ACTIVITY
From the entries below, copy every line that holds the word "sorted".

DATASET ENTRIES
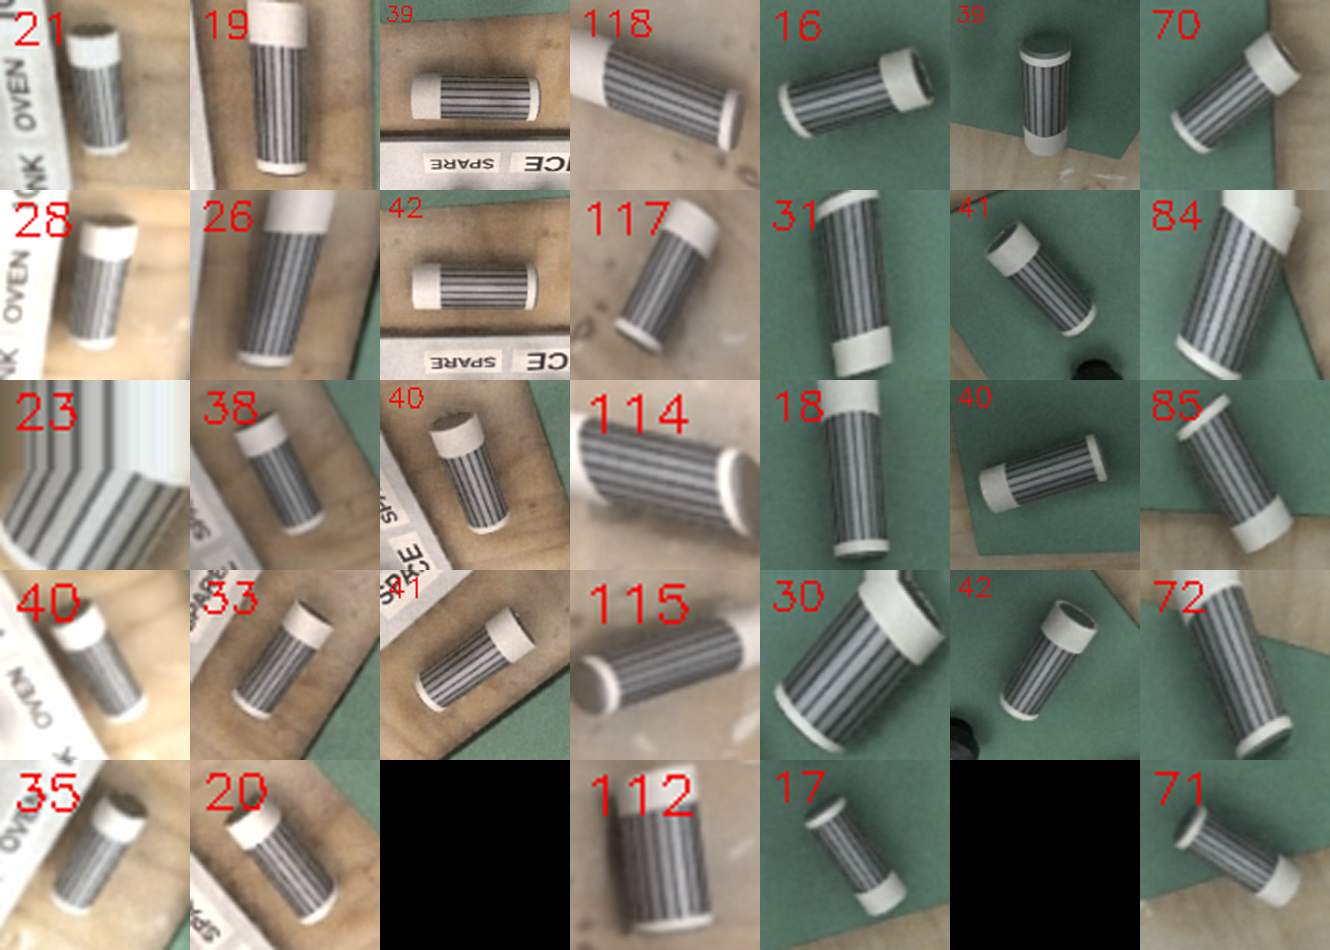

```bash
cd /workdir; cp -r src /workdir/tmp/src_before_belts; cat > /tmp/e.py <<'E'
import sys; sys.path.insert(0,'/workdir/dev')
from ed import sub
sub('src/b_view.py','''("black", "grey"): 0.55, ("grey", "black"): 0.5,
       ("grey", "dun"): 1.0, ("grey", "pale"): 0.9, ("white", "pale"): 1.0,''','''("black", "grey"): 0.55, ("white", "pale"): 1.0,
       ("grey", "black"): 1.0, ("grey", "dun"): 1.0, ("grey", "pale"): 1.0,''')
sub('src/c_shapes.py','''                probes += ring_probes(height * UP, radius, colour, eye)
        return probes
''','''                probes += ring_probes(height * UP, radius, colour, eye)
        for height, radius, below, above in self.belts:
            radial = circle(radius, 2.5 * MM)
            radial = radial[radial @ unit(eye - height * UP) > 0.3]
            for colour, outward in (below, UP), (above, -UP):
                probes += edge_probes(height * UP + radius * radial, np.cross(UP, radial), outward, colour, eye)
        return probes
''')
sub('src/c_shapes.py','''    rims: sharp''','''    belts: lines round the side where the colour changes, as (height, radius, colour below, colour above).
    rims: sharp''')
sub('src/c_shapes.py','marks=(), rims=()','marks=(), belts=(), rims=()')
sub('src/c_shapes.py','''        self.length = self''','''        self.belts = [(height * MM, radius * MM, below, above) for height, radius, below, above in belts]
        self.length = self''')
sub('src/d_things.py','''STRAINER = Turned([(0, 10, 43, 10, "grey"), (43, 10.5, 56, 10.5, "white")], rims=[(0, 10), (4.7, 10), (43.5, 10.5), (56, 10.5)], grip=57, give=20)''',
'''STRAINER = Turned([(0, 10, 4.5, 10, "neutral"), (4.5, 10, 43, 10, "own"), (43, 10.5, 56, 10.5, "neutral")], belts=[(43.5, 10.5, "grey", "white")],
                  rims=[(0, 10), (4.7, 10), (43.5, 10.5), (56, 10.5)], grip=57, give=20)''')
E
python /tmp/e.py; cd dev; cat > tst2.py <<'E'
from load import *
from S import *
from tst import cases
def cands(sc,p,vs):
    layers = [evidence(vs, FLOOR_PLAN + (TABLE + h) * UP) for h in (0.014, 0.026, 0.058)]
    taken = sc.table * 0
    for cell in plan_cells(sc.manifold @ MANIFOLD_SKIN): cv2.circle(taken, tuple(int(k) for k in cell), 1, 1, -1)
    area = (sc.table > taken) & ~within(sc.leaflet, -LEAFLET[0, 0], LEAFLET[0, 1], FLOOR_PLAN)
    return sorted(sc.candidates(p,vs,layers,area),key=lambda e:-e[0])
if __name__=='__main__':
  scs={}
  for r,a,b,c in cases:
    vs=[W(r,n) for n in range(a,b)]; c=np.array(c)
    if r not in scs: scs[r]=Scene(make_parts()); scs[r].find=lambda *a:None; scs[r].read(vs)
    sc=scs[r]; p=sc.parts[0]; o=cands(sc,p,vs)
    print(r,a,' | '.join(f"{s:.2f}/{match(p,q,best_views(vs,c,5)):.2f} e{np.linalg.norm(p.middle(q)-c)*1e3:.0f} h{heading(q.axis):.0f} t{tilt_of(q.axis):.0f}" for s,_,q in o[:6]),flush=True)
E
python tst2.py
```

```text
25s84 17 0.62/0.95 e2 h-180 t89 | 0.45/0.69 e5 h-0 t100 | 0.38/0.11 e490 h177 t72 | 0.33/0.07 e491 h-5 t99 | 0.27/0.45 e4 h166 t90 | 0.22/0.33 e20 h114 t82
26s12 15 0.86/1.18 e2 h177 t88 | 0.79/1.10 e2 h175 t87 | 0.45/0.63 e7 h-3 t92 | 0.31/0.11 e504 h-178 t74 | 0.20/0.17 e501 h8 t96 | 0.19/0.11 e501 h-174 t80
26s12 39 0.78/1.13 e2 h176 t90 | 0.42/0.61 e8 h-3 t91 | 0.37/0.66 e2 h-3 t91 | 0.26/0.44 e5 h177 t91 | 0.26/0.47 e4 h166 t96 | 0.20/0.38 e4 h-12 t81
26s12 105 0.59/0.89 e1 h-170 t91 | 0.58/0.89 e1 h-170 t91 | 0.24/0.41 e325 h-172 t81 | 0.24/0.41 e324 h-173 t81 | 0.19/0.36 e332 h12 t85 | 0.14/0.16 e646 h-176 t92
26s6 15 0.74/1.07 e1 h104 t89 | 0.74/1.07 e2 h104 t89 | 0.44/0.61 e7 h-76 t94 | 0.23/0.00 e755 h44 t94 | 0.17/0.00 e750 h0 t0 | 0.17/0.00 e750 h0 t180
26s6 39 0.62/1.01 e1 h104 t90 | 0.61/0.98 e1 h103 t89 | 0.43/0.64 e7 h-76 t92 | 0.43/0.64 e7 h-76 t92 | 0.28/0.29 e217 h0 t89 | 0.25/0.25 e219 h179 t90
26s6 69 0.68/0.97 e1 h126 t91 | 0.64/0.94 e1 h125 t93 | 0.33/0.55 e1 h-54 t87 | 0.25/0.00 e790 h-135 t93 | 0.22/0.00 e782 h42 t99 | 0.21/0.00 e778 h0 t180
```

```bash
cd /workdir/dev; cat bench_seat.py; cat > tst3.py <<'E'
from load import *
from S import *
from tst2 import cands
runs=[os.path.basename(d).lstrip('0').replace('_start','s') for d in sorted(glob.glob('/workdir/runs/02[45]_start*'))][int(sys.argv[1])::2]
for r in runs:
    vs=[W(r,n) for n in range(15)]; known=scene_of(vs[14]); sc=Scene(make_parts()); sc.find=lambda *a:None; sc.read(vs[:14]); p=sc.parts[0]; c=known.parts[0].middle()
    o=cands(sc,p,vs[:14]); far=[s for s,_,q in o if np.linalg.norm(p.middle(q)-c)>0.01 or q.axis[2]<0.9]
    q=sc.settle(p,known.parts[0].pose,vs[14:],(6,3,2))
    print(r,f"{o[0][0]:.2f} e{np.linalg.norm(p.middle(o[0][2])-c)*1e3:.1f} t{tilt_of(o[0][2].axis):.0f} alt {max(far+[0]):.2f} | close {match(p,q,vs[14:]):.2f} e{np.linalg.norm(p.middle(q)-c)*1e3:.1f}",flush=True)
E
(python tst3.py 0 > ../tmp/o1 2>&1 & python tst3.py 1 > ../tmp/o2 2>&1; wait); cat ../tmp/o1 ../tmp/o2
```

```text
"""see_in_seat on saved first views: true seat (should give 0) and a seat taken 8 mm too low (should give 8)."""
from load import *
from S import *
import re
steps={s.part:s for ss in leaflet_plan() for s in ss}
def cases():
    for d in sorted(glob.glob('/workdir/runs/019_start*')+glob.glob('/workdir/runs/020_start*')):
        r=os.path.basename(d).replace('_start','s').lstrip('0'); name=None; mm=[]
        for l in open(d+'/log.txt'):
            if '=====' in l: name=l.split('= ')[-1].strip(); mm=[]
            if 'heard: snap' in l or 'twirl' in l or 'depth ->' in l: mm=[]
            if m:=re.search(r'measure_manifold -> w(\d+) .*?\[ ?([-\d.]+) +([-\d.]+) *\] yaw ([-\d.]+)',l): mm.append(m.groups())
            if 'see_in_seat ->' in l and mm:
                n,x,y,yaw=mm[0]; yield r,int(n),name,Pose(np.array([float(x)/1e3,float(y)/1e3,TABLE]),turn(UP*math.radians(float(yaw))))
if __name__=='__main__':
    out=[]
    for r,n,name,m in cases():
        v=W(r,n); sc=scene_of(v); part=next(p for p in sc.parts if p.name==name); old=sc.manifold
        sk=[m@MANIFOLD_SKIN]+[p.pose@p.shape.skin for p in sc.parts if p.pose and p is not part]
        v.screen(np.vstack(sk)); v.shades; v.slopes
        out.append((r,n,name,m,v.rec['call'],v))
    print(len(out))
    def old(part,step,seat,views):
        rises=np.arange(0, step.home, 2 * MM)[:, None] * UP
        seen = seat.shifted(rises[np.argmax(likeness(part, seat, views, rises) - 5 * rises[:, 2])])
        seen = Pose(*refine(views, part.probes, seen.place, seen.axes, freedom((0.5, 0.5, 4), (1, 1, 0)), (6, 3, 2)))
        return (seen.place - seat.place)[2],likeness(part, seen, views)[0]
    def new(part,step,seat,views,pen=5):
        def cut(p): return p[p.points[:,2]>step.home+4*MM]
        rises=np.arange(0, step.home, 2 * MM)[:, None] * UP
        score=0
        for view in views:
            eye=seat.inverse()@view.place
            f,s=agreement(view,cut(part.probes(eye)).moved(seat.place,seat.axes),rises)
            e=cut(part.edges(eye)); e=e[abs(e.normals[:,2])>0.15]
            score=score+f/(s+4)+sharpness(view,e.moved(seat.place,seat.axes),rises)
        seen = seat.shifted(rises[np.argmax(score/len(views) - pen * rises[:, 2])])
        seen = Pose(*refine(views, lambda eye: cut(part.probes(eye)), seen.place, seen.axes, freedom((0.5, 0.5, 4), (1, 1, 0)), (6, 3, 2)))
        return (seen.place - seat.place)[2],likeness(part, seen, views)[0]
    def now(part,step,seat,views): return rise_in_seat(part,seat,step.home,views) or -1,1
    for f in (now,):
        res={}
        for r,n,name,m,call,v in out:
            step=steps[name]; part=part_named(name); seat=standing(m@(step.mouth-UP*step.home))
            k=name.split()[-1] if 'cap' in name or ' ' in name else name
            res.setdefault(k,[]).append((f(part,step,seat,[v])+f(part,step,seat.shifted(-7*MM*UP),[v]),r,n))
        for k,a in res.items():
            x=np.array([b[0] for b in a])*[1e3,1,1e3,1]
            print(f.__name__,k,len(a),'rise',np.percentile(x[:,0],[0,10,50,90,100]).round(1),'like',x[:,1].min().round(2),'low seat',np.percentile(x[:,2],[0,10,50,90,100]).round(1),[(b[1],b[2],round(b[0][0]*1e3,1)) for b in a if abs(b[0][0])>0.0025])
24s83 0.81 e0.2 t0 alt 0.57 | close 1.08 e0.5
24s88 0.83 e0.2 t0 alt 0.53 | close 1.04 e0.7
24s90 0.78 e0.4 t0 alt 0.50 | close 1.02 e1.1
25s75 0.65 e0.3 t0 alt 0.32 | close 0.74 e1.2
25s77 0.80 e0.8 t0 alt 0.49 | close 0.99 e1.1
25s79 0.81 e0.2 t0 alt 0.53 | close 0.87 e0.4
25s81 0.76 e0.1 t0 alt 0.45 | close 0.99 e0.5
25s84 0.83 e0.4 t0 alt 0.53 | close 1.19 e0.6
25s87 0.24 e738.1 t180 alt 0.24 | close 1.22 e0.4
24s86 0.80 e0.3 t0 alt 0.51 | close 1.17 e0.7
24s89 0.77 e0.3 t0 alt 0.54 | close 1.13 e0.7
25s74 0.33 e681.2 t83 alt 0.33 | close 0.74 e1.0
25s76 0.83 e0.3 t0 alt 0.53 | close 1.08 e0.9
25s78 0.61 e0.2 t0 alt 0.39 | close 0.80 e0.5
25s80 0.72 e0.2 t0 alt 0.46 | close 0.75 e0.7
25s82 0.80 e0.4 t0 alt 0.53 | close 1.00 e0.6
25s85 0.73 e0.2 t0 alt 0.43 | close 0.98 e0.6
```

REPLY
    return sorted(sc.candidates(p,vs,layers,area),key=lambda e:-e[0])
runs=[os.path.basename(d).lstrip('0').replace('_start','s') for d in sorted(glob.glob('/workdir/runs/02[45]_start*'))][int(sys.argv[1])::2]
    for d in sorted(glob.glob('/workdir/runs/019_start*')+glob.glob('/workdir/runs/020_start*')):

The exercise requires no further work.